Though Thompson asserts that scope is the primary difference between the FDASIA report and the legislative alternatives, King chose to emphasize the control issue in his statement.
"Given the important role health IT is going to play in the future of health care, I’m pleased the FDA has finally presented us with a risk-based regulatory framework for oversight that is similar to the PROTECT Act in many respects,” he said. “I am, however, disappointed that the report’s recommendations preserve the FDA’s authority to change these rules as they see fit, which only further underscores the need for legislative action that will help reassure entrepreneurs in the health IT sector.”
For all of the public squabbling, Thompson thinks the report shows more agreement than disagreement about what's needed in mobile health regulation.
"I think it shows that people in industry, on Capitol Hill, and in the agencies are largely in agreement," he said in an email. "Indeed, it seems that all three sectors are saying about 90 percent the same things. The bottom line is that HHS, and the three agencies, are proposing a very light touch to overseeing innovation in health IT, and that has to be good news for all of the HIT developers producing wonderful, important, cutting-edge new technologies."
Next Steps
Just as September's "final" guidance wasn't the end of the road for FDA, neither is this the end of the FDASIA-mandated report. Next, the FDA will open up the document for a 90-day comment period, followed by public meetings May 13th and 15th. Shuren said he hopes public comments will help the industry flesh out the details of specific regulatory concerns from the industry.
Many will be happy to see more details in future iterations of the report. Thompson expressed to MobiHealthNews that the report was disappointingly lacking in regulatory specifics.

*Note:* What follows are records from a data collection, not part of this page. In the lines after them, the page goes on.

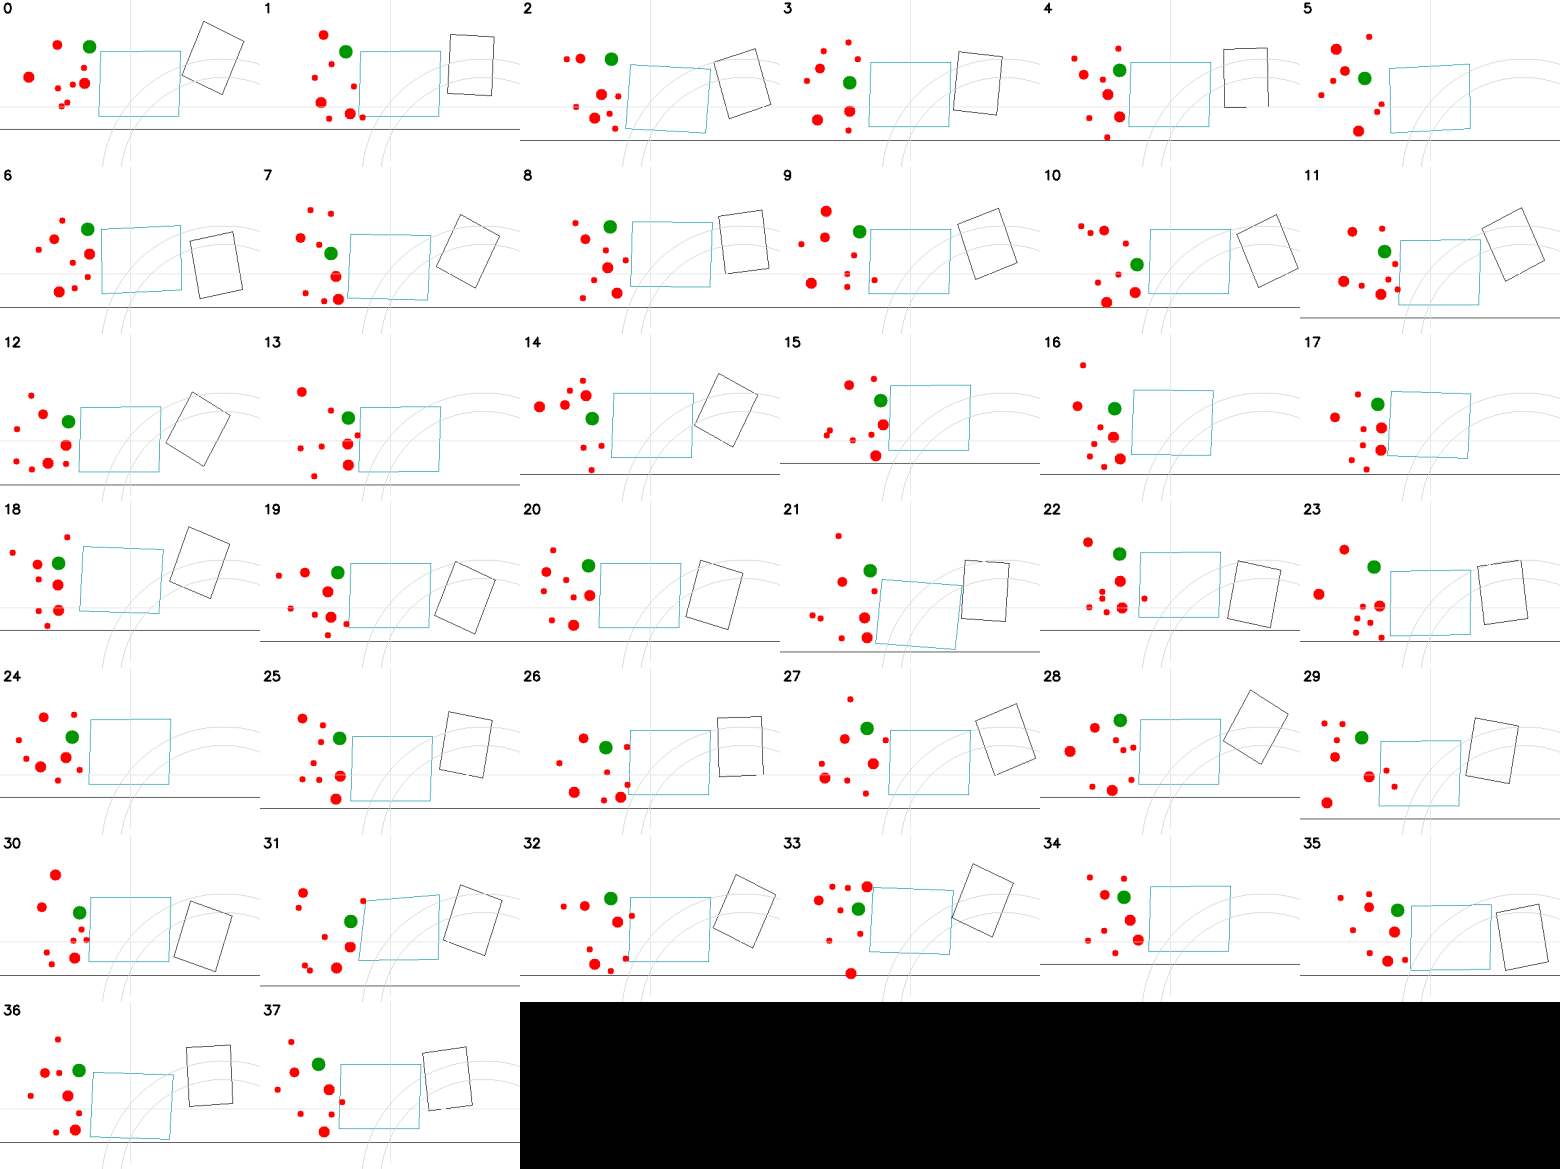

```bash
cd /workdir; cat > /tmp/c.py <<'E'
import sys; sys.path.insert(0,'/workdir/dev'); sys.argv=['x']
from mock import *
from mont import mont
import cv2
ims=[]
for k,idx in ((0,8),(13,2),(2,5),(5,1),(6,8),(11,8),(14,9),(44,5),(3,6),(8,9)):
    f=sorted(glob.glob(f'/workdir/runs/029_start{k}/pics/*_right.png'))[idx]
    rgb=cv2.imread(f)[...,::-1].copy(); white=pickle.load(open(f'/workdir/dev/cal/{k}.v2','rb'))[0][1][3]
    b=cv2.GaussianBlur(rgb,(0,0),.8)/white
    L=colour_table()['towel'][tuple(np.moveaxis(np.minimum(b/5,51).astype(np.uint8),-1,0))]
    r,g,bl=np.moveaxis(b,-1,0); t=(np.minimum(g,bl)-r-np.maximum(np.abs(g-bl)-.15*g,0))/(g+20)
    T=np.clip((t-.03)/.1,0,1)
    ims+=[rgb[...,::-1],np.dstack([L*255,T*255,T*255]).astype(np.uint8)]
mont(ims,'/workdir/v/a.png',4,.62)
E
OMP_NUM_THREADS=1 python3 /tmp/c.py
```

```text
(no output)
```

"It is, after all, a report to Congress so it probably is unreasonable to expect much detail," he said in an email. "But I know that many in industry have been waiting for years to find out more specifically the distinction between wellness and disease, exactly what constitutes medical device accessories, exactly what constitutes clinical decision support software that FDA would regulate, and parsing medical device software modules for regulation. The report explicitly mentions all of those areas and says that they will be the subject of further clarity, and outside of the report obviously the agenda for 2014 for FDA includes those items. But I would like to have seen more in the report about where the agency plans to go with regard to those items."